Aydin Coban hearing: Crown recommends 12 years in prison
44-year-old Dutchman Aydin Coban has been convicted of five counts in connection with the cyberbullying case of Amanda Todd, a British Columbia teenager who took her own life in 2012.
Prosecutors have recommended a 12-year sentence for Dutchman Aydin Coban during his sentencing hearing in the Supreme Court of British Columbia.
Aydin Coban has been found guilty of leading a campaign of online harassment and extortion against Amanda Todd, a teenager who committed suicide in 2012.
Crown attorneys began by describing the harassment as calculated, cruel and with devastating consequences. They also stressed the need to protect other children from the morally repugnant abuse of Aydin Corban.
As the defendant was convicted of similar crimes in the Netherlands and shows no interest in rehabilitation, prosecutors consider him to be at high risk of reoffending.
For For these reasons, the Crown is suggesting maximum sentences for each of the counts for which the defendant was found guilty, explains prosecutor Louise Kenworthy.
In early August, a British Columbia Supreme Court jury found Aydin Coban, 44, guilty of three counts of extortion, harassment and attempted luring. child online as well as two counts of possession of child pornography.
Aydin Coban faces up to 10 years in prison for harassment and life in prison for extortion. He had pleaded not guilty to those counts.
Before her suicide in 2012, young Amanda Todd, from Port Coquitlam, posted a video online in which she explained that she was the victim of a long blackmail campaign by someone she met on the Internet.
For almost three years, the teenager had suffered the torment of Aydin Coban who then used 22 different pseudonyms to harass her on the Internet.
The court found that he sent more than 700 messages on four different platforms to Amanda and her close friends between 2009 and 2012.
In what Crown attorneys said were four separate episodes, the defendant threatened to send pornographic images of the teenager to her friends, family and school principal if she refused. to put on a show in front of a webcam.

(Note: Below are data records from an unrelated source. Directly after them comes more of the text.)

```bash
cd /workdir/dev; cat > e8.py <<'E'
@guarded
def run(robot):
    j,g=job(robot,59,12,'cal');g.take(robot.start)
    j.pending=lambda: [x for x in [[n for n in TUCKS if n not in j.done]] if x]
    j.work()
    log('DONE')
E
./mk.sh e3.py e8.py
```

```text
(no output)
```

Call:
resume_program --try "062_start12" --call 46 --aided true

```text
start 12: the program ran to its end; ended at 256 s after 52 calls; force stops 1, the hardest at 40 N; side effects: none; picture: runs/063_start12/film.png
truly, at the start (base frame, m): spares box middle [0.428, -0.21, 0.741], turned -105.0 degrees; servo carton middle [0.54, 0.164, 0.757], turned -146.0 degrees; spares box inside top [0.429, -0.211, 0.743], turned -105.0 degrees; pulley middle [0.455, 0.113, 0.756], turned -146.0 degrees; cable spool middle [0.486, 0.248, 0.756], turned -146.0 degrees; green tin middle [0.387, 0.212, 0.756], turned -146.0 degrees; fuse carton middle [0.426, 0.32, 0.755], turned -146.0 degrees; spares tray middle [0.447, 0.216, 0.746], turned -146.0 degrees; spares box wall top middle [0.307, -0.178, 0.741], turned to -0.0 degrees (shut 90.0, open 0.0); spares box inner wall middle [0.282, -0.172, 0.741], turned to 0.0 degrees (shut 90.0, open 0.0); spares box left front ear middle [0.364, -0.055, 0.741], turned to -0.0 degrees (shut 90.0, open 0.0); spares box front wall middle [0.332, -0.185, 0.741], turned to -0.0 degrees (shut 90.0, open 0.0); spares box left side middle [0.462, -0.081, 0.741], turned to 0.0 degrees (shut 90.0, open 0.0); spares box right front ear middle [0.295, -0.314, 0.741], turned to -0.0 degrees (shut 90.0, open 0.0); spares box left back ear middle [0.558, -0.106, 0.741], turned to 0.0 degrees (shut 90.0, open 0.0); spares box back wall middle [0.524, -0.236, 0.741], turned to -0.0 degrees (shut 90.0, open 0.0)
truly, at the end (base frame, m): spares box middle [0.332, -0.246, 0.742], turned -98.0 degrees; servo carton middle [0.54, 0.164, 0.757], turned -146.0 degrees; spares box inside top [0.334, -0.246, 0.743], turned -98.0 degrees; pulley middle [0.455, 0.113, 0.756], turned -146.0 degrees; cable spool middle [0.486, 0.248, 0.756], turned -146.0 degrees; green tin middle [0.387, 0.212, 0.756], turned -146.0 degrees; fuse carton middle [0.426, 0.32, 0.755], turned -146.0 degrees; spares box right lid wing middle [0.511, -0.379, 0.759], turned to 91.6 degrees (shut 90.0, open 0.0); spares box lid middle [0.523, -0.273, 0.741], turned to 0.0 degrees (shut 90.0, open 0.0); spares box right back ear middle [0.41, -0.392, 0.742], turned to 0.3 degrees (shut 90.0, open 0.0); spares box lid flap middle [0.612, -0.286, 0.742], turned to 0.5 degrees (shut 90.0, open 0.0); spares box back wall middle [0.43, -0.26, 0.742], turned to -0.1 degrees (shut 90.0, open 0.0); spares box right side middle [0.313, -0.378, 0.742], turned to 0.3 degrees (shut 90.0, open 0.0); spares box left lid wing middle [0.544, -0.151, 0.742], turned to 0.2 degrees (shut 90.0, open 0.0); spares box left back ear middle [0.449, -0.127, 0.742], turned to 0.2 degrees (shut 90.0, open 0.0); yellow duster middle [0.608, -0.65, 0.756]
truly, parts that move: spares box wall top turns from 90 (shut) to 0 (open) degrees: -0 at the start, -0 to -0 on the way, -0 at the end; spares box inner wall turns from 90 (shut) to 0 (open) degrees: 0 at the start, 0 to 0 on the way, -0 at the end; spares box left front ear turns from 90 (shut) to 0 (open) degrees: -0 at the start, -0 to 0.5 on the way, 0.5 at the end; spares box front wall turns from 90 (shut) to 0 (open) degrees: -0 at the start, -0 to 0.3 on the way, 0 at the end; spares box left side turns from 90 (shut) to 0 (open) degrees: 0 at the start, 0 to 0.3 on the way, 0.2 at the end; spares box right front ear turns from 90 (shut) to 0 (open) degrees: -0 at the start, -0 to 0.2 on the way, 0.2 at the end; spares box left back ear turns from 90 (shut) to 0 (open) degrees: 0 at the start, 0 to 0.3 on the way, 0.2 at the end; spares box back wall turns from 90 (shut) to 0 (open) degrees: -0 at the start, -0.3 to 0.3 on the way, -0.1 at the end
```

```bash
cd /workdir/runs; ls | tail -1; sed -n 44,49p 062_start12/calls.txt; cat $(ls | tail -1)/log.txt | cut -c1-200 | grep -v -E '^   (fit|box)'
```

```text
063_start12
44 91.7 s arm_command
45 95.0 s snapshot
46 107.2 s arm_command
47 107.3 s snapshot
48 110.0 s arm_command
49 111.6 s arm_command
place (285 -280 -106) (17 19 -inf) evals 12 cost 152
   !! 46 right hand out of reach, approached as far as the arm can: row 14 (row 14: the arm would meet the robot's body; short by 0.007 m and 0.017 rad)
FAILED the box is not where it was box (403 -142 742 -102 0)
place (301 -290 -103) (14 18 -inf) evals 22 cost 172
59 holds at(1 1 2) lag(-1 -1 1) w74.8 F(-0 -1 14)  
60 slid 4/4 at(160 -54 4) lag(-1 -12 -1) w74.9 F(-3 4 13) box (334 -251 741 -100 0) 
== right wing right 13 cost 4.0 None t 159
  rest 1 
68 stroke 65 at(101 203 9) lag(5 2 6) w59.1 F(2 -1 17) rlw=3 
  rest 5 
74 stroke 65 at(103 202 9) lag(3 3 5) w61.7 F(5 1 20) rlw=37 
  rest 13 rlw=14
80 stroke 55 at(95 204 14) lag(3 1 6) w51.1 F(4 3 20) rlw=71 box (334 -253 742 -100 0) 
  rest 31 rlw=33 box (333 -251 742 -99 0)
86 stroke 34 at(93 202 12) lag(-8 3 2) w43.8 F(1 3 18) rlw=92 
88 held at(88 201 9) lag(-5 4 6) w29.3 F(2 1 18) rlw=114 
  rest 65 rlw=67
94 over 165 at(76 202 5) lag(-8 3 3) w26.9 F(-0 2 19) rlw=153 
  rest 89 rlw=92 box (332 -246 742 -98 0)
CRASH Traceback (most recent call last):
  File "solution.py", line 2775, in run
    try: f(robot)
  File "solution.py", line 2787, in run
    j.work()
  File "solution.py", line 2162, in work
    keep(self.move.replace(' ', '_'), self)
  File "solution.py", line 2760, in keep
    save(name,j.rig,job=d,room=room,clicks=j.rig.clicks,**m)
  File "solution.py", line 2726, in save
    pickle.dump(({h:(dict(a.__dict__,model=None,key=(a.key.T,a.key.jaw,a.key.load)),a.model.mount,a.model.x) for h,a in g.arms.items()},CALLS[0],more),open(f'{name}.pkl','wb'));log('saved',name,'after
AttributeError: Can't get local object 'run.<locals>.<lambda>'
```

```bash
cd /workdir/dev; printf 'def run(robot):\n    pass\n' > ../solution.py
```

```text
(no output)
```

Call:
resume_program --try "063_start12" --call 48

When the teenager refused, the defendant followed through on his threats. The court also proved that the Royal Canadian Mounted Police could not find Aydin Coban's messages before the death of Amanda Todd because he used private networks, stolen wifi and other measures to hide his IP address.
Amanda Todd's mother Carol Todd speaks to the press ahead of the announcement Aydin Coban's verdict.
Amanda Todd's mother attended Coban's nine-week trial every day. She will present a victim impact statement to the court during the sentencing hearing, which is expected to last four days.
Before Coban was extradited, a Dutch court had sentenced him to nearly 11 years in prison for crimes unrelated to the young Canadian. He was convicted in the Netherlands of online fraud and extortion of dozens of young girls and several gay men.
In September, Monique St Germain, a lawyer at the Canadian Center for Child Protection, explained that the case of Aydin Coban can set an important precedent, because reports of online crimes against children are increasing.